The Minnesota maintenance statutes do not preclude a trial court from divesting itself of jurisdiction to modify an award of permanent maintenance when the parties to a divorce so stipulate according to law.
Appellant, a maintenance obligor, contends that the trial court erroneously upheld a divestiture-of-jurisdiction clause as the basis for denying his petition for relief from his obligation to pay permanent maintenance. Because state statutes do not preclude the court from divesting itself of jurisdiction when the parties have so stipulated and the requirements of Minn. Stat. § 518.552, subd. 5 (2002) are met, we affirm. We also conclude that appellant did not state other grounds for relief under either Minn. Stat. § 518.145, subd. 2 (2002) or the doctrine of inherent judicial powers.
Appellant Charles B. Evans, III, seeks review of the trial court’s denial of post-petition relief concerning his obligation to pay maintenance to his former wife, respondent Carol Evans. In October 2001, the parties were divorced in a judgment adopting a stipulation requiring appellant, then 59, to pay permanent maintenance to respondent in a sum, which, after three years, would remain at a constant amount of $1,200 per month. The stipulated judgment also expressly provided that “[t]he Court is divested of jurisdiction to modify the spousal maintenance [award].” The judgment further contained a finding that the marital termination agreement was fair and equitable and supported by consideration, and that there had been full disclosure of the parties’ financial circumstances.
Approximately one year later, appellant moved to modify the judgment, premised on the tax consequences to him arising from the property settlement and his assertion that because of his health it would be difficult for him to continue his income from a part-time job.
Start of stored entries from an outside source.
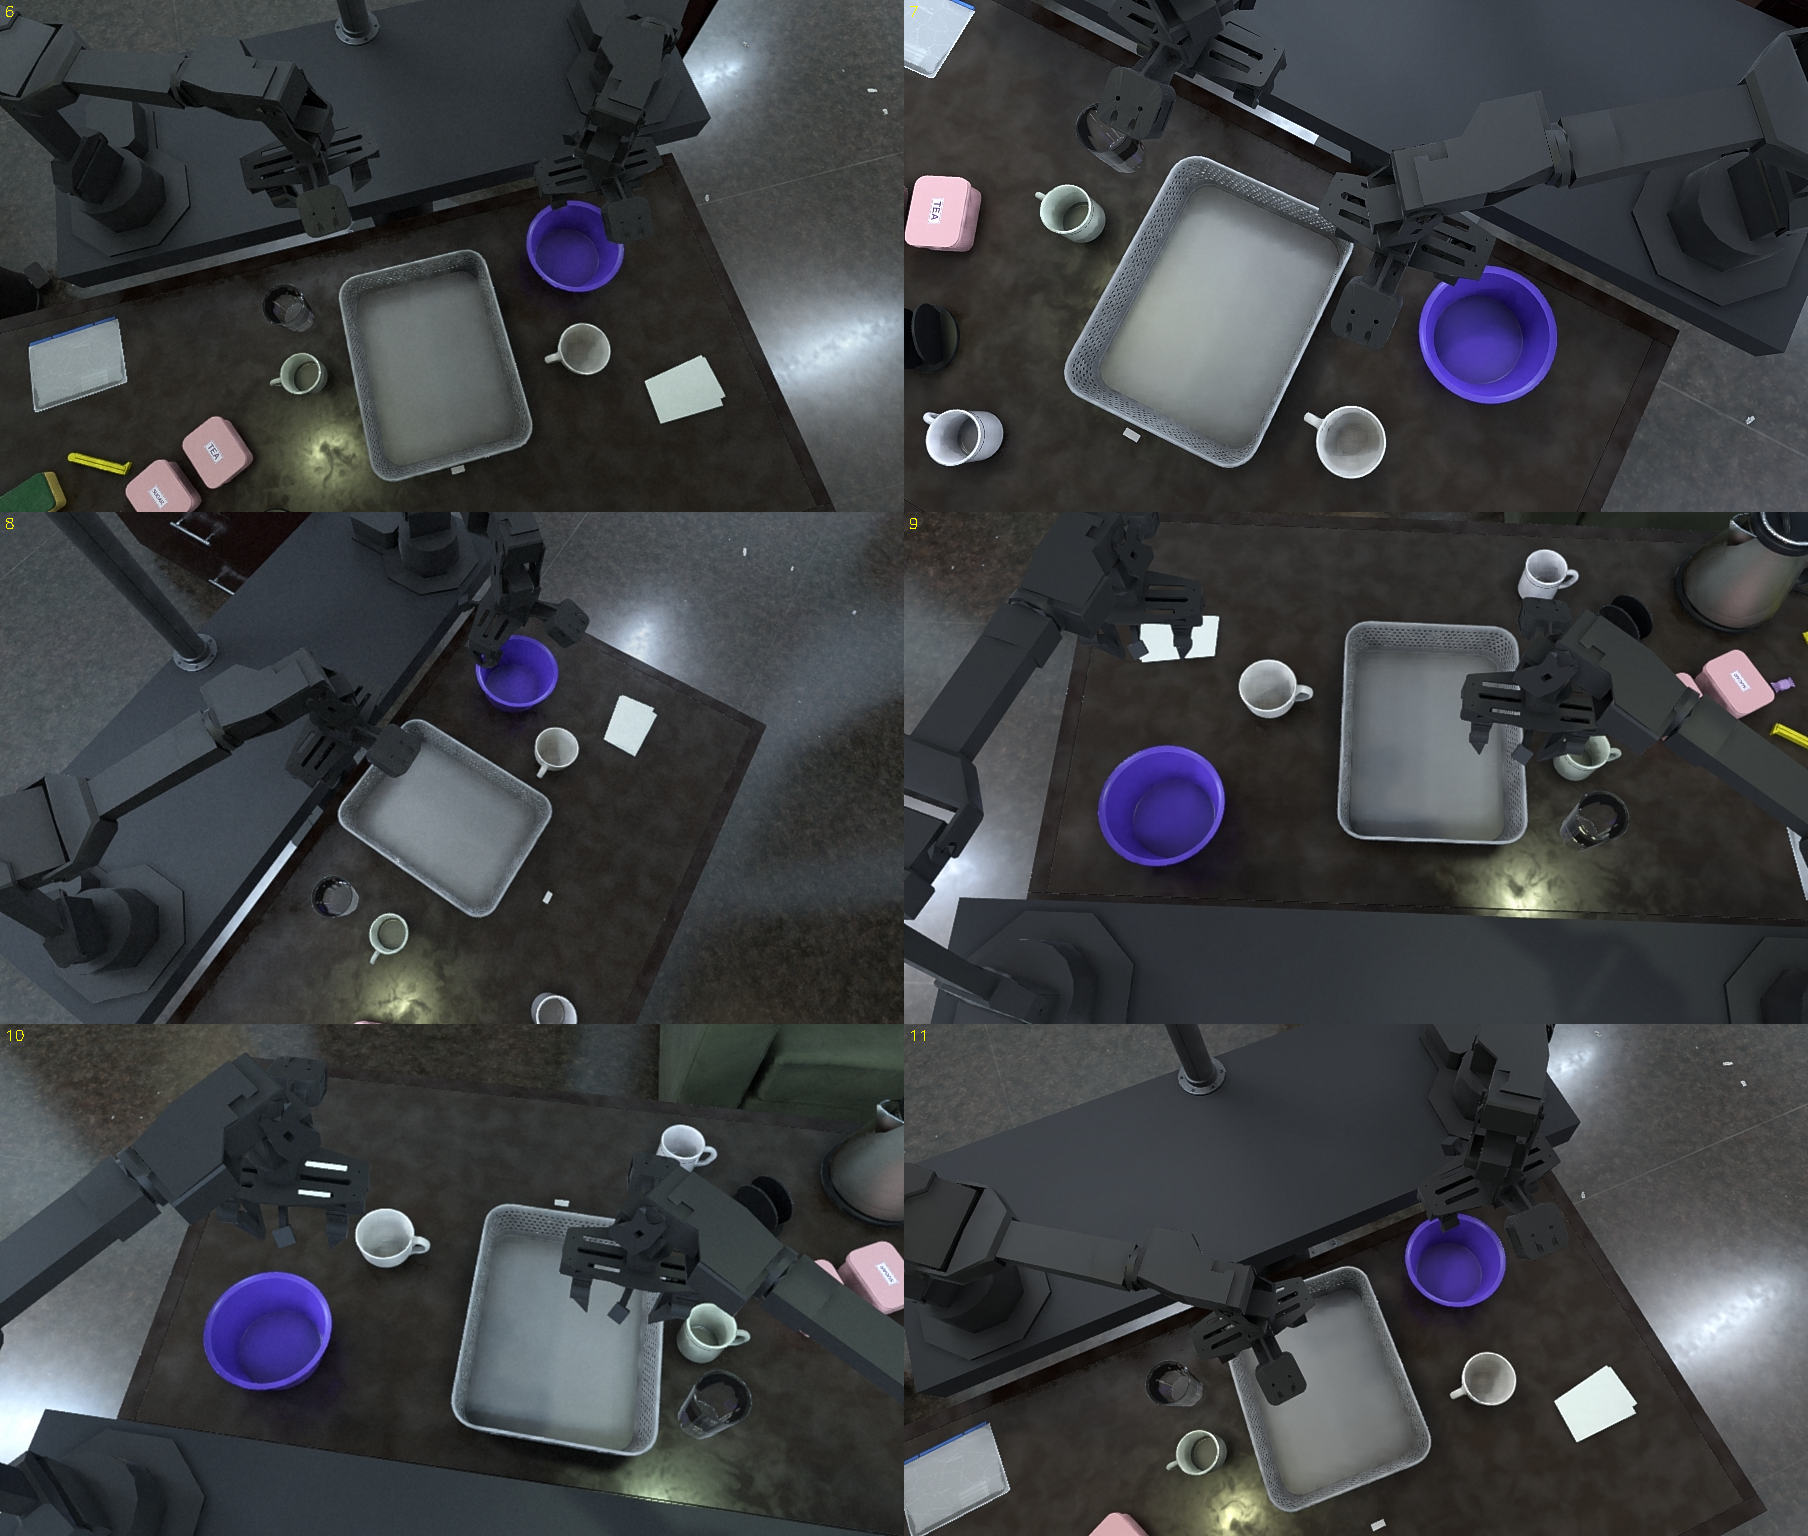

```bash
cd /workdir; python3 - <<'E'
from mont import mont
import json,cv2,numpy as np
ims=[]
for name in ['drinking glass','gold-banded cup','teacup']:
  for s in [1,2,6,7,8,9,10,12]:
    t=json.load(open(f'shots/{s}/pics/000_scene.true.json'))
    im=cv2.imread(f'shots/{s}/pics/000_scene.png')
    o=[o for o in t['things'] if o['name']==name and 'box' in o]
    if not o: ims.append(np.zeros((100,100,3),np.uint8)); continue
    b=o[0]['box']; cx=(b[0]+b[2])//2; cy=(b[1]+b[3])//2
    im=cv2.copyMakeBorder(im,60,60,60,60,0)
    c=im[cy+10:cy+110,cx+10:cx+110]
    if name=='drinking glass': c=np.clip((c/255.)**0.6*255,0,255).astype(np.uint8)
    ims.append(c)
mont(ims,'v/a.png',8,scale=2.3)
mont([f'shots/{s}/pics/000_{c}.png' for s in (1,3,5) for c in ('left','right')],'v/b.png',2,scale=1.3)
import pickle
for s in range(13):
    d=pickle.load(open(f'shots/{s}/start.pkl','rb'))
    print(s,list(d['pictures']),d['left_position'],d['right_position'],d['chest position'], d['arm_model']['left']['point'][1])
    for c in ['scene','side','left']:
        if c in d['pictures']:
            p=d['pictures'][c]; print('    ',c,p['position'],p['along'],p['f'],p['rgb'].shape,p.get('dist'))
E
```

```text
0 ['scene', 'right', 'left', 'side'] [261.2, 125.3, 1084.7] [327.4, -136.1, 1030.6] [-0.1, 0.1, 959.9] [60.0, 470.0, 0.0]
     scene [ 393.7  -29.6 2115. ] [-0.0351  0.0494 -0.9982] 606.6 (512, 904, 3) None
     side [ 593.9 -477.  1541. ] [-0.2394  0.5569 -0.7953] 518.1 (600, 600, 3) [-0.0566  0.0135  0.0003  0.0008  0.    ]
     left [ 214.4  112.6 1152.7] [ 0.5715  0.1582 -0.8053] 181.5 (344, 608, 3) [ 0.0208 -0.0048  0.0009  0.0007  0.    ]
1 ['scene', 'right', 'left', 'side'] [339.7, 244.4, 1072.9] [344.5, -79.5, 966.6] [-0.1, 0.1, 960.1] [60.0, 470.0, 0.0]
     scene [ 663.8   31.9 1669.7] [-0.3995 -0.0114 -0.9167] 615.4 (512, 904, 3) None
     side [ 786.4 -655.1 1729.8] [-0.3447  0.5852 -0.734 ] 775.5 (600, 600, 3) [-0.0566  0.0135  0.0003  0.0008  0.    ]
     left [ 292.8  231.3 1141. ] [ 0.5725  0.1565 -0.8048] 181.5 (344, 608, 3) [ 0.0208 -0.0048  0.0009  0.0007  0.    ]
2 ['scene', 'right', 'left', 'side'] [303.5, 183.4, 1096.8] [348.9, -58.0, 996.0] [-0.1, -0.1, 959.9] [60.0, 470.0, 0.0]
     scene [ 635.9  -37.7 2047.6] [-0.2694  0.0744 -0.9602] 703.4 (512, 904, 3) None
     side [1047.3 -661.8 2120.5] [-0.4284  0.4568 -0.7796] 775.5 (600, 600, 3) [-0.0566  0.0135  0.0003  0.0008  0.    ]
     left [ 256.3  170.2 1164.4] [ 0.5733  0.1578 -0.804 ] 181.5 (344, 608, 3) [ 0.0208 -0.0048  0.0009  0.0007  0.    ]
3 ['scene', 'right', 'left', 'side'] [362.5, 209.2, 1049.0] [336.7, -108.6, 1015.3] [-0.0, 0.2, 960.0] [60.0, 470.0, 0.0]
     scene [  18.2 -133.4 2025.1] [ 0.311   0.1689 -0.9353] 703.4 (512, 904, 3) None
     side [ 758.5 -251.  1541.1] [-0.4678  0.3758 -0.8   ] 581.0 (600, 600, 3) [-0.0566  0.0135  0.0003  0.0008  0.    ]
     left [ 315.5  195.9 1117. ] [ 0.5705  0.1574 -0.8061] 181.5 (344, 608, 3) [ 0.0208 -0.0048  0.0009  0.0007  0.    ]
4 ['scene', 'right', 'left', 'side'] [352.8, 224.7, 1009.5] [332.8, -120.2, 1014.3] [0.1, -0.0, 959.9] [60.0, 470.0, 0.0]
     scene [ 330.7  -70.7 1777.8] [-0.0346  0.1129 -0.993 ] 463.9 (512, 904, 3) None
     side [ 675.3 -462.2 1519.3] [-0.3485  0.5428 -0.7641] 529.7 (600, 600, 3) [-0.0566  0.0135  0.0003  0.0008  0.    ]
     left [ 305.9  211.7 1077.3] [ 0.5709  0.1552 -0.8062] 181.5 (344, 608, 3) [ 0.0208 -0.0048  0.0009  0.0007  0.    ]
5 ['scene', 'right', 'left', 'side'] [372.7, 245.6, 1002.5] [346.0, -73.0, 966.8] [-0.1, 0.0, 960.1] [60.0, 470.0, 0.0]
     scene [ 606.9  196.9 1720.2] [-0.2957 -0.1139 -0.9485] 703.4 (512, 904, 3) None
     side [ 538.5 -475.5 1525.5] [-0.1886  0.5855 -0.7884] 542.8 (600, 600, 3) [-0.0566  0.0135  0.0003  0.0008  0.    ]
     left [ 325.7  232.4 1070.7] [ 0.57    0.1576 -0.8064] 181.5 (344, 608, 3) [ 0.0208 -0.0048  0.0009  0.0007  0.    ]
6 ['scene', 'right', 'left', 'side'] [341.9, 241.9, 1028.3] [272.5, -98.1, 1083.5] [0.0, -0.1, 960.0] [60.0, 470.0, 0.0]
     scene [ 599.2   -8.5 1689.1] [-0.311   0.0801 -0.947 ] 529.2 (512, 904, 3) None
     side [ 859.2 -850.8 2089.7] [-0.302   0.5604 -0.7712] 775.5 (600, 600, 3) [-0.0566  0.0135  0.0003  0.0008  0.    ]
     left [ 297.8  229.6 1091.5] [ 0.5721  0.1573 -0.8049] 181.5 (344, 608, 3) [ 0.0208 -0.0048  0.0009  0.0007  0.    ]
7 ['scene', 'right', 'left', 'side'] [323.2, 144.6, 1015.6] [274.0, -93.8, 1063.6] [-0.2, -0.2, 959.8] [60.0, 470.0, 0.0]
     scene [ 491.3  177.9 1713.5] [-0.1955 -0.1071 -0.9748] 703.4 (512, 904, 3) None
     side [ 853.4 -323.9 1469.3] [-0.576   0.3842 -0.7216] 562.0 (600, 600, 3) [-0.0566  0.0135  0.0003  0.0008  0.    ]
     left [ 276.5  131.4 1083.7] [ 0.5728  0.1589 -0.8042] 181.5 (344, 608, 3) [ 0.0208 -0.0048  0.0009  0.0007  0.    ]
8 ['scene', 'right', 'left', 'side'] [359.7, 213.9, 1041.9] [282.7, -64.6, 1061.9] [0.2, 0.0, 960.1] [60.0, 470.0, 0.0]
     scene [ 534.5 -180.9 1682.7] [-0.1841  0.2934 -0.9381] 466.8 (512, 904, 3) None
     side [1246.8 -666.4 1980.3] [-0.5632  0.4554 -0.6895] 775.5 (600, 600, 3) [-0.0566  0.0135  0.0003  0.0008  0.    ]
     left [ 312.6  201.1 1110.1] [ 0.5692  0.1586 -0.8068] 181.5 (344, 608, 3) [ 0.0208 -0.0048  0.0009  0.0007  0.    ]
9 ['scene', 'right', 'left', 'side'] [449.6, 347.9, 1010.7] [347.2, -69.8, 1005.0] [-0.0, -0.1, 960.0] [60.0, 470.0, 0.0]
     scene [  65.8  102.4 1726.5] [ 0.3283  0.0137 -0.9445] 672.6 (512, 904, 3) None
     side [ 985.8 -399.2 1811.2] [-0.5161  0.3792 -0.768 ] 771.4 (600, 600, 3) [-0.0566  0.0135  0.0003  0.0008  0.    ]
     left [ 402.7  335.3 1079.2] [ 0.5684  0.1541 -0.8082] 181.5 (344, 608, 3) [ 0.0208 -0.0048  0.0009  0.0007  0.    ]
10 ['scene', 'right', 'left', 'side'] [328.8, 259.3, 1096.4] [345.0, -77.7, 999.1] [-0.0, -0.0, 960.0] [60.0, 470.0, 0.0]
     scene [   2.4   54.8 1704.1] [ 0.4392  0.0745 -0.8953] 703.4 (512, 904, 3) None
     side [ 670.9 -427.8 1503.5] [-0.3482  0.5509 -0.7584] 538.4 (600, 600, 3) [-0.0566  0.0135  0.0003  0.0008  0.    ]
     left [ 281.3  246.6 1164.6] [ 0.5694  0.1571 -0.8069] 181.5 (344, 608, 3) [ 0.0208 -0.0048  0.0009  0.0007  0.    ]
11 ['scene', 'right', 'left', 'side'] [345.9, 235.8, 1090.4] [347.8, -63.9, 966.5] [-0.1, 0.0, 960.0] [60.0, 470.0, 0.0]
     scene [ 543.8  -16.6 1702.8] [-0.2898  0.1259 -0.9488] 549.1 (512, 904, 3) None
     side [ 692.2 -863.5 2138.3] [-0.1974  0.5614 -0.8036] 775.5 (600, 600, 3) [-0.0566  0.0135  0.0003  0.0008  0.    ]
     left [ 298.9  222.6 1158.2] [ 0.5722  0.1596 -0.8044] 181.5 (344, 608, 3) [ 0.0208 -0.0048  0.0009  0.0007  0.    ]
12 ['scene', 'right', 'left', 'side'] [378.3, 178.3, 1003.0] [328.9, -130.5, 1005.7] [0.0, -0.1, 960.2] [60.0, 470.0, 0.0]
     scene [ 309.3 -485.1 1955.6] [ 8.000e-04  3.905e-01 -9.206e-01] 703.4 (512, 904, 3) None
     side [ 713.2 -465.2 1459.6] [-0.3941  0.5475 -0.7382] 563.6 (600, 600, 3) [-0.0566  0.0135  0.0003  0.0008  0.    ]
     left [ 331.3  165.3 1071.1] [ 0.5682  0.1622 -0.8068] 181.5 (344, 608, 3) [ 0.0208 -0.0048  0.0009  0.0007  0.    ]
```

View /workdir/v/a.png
The record contains no evidence that the tax liability was unforeseeable at the time of the judgment. The trial court denied the motion, determining that the parties had expressly waived modification and that the court was divested of jurisdiction to modify the maintenance award. This appeal followed.
Did the trial court err in refusing post-judgment relief to override the parties’ stipulation for divestiture of its jurisdiction over permanent maintenance?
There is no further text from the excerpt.